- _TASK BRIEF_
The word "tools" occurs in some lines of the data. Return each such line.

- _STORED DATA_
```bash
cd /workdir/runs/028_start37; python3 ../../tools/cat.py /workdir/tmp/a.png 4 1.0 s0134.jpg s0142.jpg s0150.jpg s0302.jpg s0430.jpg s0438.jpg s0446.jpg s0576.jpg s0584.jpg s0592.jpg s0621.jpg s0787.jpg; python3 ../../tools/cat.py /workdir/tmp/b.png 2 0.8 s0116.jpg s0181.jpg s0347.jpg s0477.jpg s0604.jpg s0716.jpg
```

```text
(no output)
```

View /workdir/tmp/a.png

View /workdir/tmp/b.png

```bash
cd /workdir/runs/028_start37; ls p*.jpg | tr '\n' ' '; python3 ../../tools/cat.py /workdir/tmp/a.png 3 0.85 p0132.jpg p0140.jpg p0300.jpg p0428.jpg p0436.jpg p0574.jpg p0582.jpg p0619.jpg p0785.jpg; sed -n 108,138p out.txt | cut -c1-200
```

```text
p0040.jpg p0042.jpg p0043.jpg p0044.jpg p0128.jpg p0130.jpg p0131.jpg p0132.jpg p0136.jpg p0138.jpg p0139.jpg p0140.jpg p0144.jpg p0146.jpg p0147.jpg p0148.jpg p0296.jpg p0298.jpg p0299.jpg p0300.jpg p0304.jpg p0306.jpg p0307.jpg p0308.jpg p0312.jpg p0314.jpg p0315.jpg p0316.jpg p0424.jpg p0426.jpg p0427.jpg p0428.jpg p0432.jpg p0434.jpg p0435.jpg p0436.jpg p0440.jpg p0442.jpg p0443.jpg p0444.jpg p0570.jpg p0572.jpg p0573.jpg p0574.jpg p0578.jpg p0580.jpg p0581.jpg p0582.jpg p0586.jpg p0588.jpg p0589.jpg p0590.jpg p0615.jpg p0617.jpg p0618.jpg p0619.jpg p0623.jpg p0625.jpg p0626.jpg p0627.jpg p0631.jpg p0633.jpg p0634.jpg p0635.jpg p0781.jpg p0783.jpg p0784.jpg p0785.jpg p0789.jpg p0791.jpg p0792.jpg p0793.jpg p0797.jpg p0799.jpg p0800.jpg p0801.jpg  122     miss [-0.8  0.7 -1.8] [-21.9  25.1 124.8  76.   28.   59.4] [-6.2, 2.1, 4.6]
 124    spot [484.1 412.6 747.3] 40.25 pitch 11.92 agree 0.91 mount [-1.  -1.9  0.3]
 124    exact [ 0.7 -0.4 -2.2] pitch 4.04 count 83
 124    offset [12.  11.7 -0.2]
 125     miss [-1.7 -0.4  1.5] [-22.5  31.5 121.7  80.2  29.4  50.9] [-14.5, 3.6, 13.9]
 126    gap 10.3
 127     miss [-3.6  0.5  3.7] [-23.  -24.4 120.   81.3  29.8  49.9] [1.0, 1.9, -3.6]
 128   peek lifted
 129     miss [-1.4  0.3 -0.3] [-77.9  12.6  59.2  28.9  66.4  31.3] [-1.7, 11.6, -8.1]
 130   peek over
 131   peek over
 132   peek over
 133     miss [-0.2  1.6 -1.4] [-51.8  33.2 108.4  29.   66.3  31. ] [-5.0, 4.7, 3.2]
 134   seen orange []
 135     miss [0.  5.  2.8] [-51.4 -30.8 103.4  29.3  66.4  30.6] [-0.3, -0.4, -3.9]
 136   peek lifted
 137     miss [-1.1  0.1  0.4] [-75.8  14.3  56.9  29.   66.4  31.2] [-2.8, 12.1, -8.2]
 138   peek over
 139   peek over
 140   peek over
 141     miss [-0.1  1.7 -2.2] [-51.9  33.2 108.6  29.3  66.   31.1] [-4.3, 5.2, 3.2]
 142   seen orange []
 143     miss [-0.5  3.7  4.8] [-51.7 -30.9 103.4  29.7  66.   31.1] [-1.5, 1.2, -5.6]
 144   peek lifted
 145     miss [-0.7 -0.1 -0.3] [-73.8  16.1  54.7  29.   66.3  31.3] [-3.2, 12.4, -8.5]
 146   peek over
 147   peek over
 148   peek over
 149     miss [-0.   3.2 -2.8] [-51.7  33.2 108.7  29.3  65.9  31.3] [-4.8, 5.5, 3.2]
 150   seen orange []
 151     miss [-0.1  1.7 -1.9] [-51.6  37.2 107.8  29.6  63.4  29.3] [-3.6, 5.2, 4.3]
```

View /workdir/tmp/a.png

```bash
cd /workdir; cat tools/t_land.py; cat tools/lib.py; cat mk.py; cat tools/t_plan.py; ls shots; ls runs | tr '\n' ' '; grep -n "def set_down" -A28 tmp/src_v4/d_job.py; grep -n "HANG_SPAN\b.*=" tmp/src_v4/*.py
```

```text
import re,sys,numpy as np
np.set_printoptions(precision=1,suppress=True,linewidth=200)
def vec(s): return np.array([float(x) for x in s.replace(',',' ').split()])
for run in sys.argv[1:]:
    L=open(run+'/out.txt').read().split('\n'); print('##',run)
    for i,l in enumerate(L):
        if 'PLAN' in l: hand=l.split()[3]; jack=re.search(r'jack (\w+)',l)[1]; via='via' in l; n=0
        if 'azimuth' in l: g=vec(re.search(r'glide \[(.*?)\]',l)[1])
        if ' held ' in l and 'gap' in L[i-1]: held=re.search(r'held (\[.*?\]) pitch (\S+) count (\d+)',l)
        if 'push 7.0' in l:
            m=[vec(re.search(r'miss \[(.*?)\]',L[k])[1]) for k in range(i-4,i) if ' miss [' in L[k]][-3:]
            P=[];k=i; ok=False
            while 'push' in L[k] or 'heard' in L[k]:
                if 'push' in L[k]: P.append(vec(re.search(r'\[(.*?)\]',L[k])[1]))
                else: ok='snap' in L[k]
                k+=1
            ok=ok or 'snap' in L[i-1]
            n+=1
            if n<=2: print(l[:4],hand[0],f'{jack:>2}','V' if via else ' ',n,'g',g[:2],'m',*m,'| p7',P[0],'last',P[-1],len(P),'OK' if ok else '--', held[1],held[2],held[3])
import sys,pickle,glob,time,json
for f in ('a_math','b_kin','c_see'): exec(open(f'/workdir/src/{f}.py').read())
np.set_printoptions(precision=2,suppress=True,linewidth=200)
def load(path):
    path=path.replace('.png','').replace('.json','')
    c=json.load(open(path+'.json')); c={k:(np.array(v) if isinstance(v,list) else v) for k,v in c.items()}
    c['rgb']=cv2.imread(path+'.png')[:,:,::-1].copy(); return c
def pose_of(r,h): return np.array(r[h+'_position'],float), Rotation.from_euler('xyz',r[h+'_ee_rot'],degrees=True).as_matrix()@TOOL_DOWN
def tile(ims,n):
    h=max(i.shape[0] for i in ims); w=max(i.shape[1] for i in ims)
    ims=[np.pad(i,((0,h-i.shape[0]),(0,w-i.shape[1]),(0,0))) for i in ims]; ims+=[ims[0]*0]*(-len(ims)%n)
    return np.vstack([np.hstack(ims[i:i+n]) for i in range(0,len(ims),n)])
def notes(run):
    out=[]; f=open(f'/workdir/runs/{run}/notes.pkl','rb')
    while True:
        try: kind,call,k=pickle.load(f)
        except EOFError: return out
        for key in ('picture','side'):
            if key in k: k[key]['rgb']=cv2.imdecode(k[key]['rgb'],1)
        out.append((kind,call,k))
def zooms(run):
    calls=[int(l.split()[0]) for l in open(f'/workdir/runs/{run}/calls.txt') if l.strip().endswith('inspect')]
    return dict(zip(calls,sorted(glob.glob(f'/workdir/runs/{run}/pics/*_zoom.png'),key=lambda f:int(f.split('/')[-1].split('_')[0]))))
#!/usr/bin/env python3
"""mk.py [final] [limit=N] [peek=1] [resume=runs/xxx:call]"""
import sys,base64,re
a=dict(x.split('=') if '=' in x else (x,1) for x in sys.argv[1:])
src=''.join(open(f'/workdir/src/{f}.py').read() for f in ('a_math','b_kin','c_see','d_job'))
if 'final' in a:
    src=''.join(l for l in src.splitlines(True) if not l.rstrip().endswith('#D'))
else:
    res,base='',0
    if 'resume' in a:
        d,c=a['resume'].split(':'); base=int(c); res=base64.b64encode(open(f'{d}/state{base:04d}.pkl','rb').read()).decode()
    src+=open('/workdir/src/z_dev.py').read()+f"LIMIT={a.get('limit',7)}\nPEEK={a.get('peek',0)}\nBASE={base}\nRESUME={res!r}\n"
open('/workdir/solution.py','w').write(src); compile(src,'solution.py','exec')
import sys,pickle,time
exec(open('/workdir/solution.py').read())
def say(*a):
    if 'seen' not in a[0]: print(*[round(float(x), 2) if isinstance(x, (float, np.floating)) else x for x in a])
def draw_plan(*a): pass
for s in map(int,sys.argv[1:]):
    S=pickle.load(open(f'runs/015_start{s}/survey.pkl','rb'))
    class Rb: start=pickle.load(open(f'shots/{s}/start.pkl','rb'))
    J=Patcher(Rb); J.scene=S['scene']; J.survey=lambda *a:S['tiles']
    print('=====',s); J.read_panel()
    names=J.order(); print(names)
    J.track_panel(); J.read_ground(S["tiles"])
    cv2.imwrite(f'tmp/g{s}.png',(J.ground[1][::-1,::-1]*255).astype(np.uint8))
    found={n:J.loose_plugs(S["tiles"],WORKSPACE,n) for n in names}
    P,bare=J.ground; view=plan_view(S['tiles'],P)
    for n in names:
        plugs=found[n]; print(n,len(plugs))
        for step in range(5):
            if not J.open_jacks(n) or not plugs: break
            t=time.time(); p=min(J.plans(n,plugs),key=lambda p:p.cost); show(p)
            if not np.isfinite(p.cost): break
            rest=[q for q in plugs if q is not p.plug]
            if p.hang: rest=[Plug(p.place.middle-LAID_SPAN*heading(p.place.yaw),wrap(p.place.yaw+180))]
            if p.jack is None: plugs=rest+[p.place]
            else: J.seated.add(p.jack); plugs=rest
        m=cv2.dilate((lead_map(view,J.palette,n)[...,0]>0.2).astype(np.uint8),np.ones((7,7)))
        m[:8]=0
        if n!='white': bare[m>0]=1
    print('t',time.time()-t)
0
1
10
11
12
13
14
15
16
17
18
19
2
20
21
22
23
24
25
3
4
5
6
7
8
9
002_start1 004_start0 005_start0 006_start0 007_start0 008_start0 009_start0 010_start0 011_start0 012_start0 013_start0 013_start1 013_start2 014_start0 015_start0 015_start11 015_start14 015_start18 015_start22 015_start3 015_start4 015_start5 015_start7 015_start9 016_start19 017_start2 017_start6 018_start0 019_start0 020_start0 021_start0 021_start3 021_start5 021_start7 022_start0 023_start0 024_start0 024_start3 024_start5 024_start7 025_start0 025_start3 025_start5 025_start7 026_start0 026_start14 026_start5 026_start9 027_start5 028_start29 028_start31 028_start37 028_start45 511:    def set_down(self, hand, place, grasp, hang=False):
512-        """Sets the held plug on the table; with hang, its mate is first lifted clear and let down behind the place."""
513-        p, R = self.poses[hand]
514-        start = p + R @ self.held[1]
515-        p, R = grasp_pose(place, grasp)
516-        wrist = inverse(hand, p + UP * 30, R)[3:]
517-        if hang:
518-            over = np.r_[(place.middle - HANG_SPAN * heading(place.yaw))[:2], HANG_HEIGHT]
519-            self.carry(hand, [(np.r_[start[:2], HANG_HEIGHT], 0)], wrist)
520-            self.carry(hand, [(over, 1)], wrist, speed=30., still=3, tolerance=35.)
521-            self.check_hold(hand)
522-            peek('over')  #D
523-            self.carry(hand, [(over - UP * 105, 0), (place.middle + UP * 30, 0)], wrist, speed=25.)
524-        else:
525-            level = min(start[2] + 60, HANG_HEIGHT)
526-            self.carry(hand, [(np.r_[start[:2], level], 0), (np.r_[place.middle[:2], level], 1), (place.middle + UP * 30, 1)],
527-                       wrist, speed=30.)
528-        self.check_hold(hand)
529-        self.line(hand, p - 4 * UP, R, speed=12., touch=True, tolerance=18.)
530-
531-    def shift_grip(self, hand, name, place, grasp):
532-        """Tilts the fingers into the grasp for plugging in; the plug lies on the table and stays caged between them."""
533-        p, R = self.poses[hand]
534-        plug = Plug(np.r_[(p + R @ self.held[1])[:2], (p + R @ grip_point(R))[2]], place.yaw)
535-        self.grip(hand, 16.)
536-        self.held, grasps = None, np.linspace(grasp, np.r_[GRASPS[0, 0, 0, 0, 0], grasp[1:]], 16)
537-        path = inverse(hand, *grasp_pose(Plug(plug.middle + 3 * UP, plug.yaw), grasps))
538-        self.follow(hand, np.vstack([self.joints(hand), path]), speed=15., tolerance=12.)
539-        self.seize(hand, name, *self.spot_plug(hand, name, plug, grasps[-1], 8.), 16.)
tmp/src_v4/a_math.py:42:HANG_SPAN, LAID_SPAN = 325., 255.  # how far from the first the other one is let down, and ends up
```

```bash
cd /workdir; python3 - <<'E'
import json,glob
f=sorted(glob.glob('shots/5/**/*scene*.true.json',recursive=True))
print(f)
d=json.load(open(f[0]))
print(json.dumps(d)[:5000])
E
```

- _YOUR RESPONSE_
cd /workdir/runs/028_start37; python3 ../../tools/cat.py /workdir/tmp/a.png 4 1.0 s0134.jpg s0142.jpg s0150.jpg s0302.jpg s0430.jpg s0438.jpg s0446.jpg s0576.jpg s0584.jpg s0592.jpg s0621.jpg s0787.jpg; python3 ../../tools/cat.py /workdir/tmp/b.png 2 0.8 s0116.jpg s0181.jpg s0347.jpg s0477.jpg s0604.jpg s0716.jpg
cd /workdir/runs/028_start37; ls p*.jpg | tr '\n' ' '; python3 ../../tools/cat.py /workdir/tmp/a.png 3 0.85 p0132.jpg p0140.jpg p0300.jpg p0428.jpg p0436.jpg p0574.jpg p0582.jpg p0619.jpg p0785.jpg; sed -n 108,138p out.txt | cut -c1-200
cd /workdir; cat tools/t_land.py; cat tools/lib.py; cat mk.py; cat tools/t_plan.py; ls shots; ls runs | tr '\n' ' '; grep -n "def set_down" -A28 tmp/src_v4/d_job.py; grep -n "HANG_SPAN\b.*=" tmp/src_v4/*.py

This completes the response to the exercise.